Walt Disney said,“if you can dream it, you can do it.” It makes you wonder how dreams can be useful for stimulating creativity, improving performance, and promoting mental emotional and possibly physical wellbeing.

Before you can dream, you must be able to sleep. More than sleep, is having an adequate amount of sleep, since the deepest and longest and most memorable dreams occur after having 5-8 hours of sleep. Below are my tips to promote longer and more quality sleep, as well as how to better remember and promote dreaming.

One: Set up the Bedroom

Make your bedroom conducive to sleep. Block out any light, using black-out blinds/drapes on your windows, removing all sources of light. Move electrical devices away from the bedside, particularly charging bases for any electrical device. Remove the clutter that is around or on your bed. Clearing up your space, allows you to use your space for its intended purpose, including for promoting sleep in your bedroom.

Two: Prepare Yourself for Sleep

Set yourself up for good sleep. This means avoiding stimulating exercise and stimulating lights and television/internet screen-time. Instead, for the 45 minutes before you get to bed, do some light stretches, relaxation breathing/meditation, have a warm foot bath, essentially, make a calming pre-sleep routine. To reduce stressful mental thoughts from invading, write down the highlights of your day to get it out of your mind. Even write a list of what to expect or plan for the next day, so you don’t do it mentally in bed when you are trying to sleep.

Three: Focus on Relaxing

Give yourself permission to let go into sleep. Too often I hear patients say they can’t turn off their minds or they think significant events or stressors that happened or will happen. To counter this, focus on relaxing. A useful method is called progressive muscle relaxation. In this method, you consciously and gently contract and then relax different parts of your body, one body part at a time, moving from head to feet. The relaxation phase helps you to let go of any tensions that you are carrying, while at the same time, keeping your thoughts on relaxing your body.

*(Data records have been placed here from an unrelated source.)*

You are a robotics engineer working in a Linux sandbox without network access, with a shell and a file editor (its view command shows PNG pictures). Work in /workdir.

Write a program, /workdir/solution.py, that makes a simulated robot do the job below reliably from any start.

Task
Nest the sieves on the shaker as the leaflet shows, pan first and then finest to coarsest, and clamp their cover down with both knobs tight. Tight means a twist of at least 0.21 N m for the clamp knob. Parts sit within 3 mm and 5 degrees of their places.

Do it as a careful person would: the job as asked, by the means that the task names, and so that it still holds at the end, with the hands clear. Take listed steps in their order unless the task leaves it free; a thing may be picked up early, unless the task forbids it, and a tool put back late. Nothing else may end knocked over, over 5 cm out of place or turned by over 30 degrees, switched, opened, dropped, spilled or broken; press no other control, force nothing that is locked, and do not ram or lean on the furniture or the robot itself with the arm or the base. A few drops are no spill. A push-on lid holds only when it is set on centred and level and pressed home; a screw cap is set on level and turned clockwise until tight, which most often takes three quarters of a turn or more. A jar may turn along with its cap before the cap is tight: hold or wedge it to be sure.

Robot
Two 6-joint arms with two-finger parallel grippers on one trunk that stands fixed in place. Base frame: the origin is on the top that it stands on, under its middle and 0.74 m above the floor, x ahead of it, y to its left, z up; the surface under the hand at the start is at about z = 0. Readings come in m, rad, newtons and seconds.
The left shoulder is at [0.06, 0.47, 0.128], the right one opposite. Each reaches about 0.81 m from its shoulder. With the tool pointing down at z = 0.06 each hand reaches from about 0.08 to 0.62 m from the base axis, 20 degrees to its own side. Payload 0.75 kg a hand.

Four: Use Your Imagination

Another useful method to both promote relaxation and to promote dream activity is basically to direct your mind. While in bed, picture in your mind, as vivid as possible, a very relaxing, soothing, and calm place, perhaps a place you have been to before, and would like to go back to; or, imagine the place you would like to be. Make it a clear picture, including the sights, sounds, smells, and how you feel.

An example would be at a calm beach: feeling the warm sun on your body, hearing the slow waves, and feeling the sand or towel… you get the picture. Now while you are in this scene, imagine yourself relaxed, breathing easy and feeling good overall. By guiding your imagination, you guide your mind and body into a restful, sleep and dream promoting state.

Five: Alter your Diet

Basics include avoid eating 2-3 hours before bed, avoid caffeine-containing beverages in the afternoon and evening, and if you are prone to wake to urinate, avoid beverages in general 3-5 hours before bed. Herbal teas or supplements can help you relax your mind and body, some to consider include chamomile, passionflower, skullcap, and oat straw, and lavender. Speak to your health care provider to get more advice on drug-free ways to promote sleep.

Six: Keep a Dream Journal

To encourage dreams, you must keep a dream journal. Immediately when you wake up, write down any dreams you remember. Include as much detail as possible. This will actually train you to be more aware and conscious to your dreams and their remembrance.

Seven: Get More Help

It’s important to seek extra help when everything you have tried has not worked sufficiently. For example, some people who are prone to low or high blood glucose levels can wake prematurely, so get it checked with your medical or naturopathic doctor. If you are under high levels of stress, or experience chronic pain, your sleep is often affected, so getting counseling or appropriate treatment can lead to better sleep.